Pasó la Navidad entre charlas y alarmas. La vivimos como pudimos, en diverso recogimiento. Y ahora se avecina la noche de San Silvestre: puente hacia el año nuevo, que acaso nos traerá algunas novedades. Que sean buenas, pedimos al gobierno y a quien haya que pedirlas. Esta Navidad no ha sido igual a las otras. Tuvo en su favor un mérito muy grande para quienes pudieron festejarla: el mérito de la supervivencia, y tuvo en su contra el dolor de quienes no llegaron al día 25. La pandemia hizo la diferencia; la pandemia y el fracaso en prevenirla y contenerla.
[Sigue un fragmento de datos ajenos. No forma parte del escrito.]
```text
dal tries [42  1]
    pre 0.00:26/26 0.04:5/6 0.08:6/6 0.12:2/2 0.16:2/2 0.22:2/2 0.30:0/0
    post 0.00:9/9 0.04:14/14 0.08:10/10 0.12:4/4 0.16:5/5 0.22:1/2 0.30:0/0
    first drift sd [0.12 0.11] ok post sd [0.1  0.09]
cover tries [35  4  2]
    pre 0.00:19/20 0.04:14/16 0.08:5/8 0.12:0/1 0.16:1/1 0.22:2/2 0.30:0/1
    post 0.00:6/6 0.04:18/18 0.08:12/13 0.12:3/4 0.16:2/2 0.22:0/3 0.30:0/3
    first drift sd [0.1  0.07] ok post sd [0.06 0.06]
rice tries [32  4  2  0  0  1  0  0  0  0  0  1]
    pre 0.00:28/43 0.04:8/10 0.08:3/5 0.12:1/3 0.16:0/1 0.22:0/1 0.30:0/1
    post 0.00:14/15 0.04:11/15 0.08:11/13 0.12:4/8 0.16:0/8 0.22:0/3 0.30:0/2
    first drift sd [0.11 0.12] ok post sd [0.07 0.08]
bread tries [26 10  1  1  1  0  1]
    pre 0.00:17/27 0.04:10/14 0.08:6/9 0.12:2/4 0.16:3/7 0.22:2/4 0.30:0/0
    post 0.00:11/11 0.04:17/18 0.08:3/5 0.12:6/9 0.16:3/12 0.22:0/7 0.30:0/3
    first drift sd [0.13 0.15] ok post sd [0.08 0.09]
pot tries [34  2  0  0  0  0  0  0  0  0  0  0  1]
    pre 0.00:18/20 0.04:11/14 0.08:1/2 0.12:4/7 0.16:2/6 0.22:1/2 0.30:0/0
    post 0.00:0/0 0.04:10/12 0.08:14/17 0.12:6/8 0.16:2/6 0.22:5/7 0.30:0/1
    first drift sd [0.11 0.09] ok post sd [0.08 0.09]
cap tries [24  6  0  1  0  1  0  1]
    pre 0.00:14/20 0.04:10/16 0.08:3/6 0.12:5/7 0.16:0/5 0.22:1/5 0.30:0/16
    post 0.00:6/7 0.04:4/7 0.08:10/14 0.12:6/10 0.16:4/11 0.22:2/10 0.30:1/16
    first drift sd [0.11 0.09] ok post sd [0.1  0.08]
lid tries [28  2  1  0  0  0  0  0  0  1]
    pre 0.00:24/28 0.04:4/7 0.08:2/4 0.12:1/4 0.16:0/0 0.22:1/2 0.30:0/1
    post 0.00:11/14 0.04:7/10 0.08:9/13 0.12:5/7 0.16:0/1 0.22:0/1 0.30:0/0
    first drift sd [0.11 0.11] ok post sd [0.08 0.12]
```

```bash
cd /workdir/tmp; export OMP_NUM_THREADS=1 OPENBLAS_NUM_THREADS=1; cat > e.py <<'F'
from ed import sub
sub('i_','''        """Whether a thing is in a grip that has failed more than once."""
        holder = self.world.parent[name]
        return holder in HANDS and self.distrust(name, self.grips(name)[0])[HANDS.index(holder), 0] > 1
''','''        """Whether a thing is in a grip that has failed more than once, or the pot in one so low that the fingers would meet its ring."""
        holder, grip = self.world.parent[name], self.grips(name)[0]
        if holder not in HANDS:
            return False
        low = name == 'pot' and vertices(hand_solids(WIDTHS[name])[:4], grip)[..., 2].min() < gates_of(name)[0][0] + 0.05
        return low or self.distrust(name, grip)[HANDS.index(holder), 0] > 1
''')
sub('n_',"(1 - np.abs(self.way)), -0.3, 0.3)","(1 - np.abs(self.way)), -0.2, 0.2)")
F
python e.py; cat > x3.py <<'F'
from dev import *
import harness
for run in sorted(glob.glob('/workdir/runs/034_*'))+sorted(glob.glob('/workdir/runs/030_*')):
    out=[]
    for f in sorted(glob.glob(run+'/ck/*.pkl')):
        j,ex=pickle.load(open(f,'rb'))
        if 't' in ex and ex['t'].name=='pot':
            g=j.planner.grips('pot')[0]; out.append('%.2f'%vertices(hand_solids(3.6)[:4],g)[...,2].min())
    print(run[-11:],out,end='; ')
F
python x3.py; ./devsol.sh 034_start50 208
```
Quiero celebrar a quienes se “partieron el pecho” para asegurarnos esa supervivencia, poniendo en riesgo o perdiendo la suya. Pero ahora no hablaré de todos: sólo me referiré a las mujeres que nos abrigaron con su esfuerzo, sin reposo. En otro tiempo (y en éste), ellas prepararon la cena del 24, animaron la velada, pusieron la mesa del 25, prescindieron de su sueño para que nosotros disfrutáramos del nuestro. Magníficas mujeres: madres y abuelas, hermanas y compañeras. También hubo (y hay) varones ante el Portal y en el contorno, que merecen amplio reconocimiento. Pero ahora quiero hablar de las mujeres. Con amor y gratitud. Quiero darme —y dar— ese gusto.

Pienso en las mujeres que portan batas blancas y azules en los hospitales de México, donde reciben a enfermos y dolientes; en las que libran una ardua batalla en quirófanos, consultorios y galerías donde los enfermos se hallan a un punto de la vida y a un momento de la muerte; en las que asisten a los pacientes en larguísimas jornadas, con riesgo de su integridad y de su vida; en las que tienen el rostro cubierto, los ojos brillantes, la frente sudorosa, última imagen en la pupila de los moribundos; en las que renunciaron a la cercanía con sus familias y a su cena navideña para asistir a los derrotados por el infortunio. A ellas quiero referirme, no a la pandemia como drama universal que colma las noticias, abastece los discursos, puebla las estadísticas. A las mujeres: una a una, legión infinita, ejército que no reposa.

En ese contingente de mujeres generosas que ejercen su vocación, cumplen su profesión y se ganan la vida lidiando por otras vidas, hay enfermeras, médicas, laboratoristas, asistentes, afanadoras, estudiantes. Les hacemos homenaje en ceremonias heladas, a distancia, que se desarrollan frente a las cámaras y las tribunas, mientras ellas se esfuerzan en sus trincheras acosadas, con recursos menguados y jornadas abrumadoras. Oímos sus peticiones, y nos beneficiamos de su silencio y su constancia. No han desertado. Jamás abandonarán su puesto ni dejarán que los pacientes carezcan, por lo menos, de una mano amiga y de una mirada fraterna.

Otras mujeres aguardan a la puerta de esos centros de salud. También son madres, hermanas, hijas, compañeras. Velan orando y rogando. Llegaron hasta esa frontera llevando a sus padres, hijos, hermanos, compañeros. Ahí se despidieron; no pudieron seguirlos; no saben —pero sospechan— lo que ocurre más allá de la puerta. Insomnes, aguardan noticias No se retiran. Viven en esa estación la espera más larga de su vida. Insisto: también hay varones —millares— en esta encrucijada difícil, pero ahora he querido referirme sólo a las mujeres: a las que no disfrutaron la cena del 24, ni la comida del 25; a las que permanecieron, lucharon, enfermaron, murieron: ¡mujeres, mujeres! En buena medida, hemos dependido de ellas. Seguiremos dependiendo. Siempre.